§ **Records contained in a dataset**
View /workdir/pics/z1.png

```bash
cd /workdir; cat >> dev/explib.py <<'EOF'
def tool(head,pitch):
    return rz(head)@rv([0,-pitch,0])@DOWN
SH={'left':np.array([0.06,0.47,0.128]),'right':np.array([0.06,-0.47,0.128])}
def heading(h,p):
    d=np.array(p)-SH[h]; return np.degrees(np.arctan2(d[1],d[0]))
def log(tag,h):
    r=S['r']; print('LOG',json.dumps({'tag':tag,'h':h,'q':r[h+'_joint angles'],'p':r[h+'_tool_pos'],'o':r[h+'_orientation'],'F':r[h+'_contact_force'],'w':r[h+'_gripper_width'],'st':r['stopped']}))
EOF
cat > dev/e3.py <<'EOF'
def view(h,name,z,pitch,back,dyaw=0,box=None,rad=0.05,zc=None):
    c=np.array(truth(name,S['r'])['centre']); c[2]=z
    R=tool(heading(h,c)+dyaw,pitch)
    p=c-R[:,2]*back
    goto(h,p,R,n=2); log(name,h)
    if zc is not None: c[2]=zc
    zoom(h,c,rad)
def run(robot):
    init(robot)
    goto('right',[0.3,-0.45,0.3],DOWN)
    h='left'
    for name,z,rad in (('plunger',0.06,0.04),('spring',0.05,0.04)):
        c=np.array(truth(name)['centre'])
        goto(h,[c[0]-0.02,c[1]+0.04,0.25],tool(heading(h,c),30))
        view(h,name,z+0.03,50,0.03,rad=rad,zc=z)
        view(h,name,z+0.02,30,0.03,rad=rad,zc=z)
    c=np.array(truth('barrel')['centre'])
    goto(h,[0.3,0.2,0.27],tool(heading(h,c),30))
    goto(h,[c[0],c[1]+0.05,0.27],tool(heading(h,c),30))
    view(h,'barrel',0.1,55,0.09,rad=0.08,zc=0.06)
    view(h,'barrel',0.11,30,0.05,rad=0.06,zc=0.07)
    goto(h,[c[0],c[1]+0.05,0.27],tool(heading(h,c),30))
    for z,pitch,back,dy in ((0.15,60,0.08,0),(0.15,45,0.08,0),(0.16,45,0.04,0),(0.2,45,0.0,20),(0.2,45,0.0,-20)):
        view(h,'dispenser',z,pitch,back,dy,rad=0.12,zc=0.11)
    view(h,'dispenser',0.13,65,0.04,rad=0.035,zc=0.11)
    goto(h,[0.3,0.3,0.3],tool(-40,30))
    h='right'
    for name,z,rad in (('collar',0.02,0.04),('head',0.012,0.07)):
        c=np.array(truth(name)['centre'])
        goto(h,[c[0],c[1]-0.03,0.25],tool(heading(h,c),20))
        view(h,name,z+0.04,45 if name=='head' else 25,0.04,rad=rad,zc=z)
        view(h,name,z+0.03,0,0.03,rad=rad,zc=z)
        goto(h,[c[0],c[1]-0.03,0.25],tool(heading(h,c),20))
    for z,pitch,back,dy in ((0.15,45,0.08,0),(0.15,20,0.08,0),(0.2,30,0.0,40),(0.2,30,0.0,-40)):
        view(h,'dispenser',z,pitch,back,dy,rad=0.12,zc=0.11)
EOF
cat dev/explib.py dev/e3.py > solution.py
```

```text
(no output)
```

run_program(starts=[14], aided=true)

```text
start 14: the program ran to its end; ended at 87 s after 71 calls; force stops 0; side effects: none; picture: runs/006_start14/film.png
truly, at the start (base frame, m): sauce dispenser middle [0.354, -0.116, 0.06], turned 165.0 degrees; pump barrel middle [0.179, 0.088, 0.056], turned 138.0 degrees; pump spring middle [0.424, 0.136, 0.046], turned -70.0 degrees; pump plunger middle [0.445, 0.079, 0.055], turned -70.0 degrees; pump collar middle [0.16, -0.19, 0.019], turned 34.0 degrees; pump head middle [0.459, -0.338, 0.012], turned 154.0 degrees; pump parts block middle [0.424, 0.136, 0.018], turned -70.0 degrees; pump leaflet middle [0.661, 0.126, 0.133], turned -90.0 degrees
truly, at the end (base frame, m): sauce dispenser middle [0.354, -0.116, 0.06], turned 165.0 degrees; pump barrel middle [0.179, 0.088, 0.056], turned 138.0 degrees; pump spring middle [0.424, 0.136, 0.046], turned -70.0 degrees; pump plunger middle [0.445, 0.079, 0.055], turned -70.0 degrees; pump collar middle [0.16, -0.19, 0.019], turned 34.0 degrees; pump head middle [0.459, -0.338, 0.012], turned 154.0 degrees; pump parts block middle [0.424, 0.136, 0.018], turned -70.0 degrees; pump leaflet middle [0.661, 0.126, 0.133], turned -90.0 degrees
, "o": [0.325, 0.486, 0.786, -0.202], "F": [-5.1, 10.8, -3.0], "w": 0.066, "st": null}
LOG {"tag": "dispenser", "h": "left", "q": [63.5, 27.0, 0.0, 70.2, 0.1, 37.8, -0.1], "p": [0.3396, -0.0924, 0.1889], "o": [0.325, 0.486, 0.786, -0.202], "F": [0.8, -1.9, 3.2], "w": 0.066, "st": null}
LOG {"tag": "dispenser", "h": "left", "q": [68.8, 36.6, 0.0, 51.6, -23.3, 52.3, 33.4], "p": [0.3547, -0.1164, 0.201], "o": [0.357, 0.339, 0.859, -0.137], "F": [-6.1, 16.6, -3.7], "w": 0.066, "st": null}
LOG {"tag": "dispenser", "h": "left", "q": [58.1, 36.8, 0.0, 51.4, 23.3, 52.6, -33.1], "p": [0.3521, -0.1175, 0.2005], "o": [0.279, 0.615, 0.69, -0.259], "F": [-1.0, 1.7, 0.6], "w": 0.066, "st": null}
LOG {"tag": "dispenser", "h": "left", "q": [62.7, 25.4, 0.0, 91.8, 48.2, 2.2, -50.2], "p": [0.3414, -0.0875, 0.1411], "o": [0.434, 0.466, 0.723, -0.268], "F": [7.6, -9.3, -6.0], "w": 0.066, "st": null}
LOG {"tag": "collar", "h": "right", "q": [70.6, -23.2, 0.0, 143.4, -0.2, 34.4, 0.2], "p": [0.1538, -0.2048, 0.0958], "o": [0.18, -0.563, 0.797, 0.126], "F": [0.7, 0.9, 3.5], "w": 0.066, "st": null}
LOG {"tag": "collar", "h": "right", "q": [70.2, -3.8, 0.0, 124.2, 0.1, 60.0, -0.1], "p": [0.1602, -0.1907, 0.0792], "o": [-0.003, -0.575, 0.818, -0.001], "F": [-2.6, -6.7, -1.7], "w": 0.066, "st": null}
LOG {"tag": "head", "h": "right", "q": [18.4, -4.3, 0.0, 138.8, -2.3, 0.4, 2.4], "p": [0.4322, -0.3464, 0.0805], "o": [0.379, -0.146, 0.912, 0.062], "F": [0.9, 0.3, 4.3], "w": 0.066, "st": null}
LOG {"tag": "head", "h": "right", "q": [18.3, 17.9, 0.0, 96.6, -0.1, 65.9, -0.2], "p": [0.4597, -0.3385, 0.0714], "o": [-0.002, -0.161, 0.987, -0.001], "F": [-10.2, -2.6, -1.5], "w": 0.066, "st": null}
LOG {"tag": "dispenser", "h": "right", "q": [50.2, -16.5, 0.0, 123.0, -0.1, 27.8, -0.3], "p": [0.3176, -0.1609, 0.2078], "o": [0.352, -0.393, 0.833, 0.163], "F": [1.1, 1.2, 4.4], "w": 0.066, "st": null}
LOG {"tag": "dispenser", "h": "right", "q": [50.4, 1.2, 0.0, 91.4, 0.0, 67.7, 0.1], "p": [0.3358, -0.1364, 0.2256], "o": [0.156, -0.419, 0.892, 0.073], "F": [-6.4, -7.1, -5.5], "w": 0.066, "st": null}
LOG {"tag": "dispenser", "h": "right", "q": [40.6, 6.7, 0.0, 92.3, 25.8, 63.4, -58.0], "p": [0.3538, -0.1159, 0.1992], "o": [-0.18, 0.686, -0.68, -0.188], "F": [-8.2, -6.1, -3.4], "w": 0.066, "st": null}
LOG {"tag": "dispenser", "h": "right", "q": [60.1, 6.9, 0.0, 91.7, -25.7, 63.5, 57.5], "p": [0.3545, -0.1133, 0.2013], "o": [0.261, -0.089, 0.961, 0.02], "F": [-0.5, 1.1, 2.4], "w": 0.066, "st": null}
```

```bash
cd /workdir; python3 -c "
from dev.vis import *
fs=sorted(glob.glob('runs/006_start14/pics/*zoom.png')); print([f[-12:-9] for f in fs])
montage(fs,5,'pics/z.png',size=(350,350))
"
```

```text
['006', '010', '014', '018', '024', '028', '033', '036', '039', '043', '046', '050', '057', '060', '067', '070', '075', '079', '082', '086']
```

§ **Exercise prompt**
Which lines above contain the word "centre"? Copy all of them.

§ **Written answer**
    c=np.array(truth(name,S['r'])['centre']); c[2]=z
        c=np.array(truth(name)['centre'])
    c=np.array(truth('barrel')['centre'])
        c=np.array(truth(name)['centre'])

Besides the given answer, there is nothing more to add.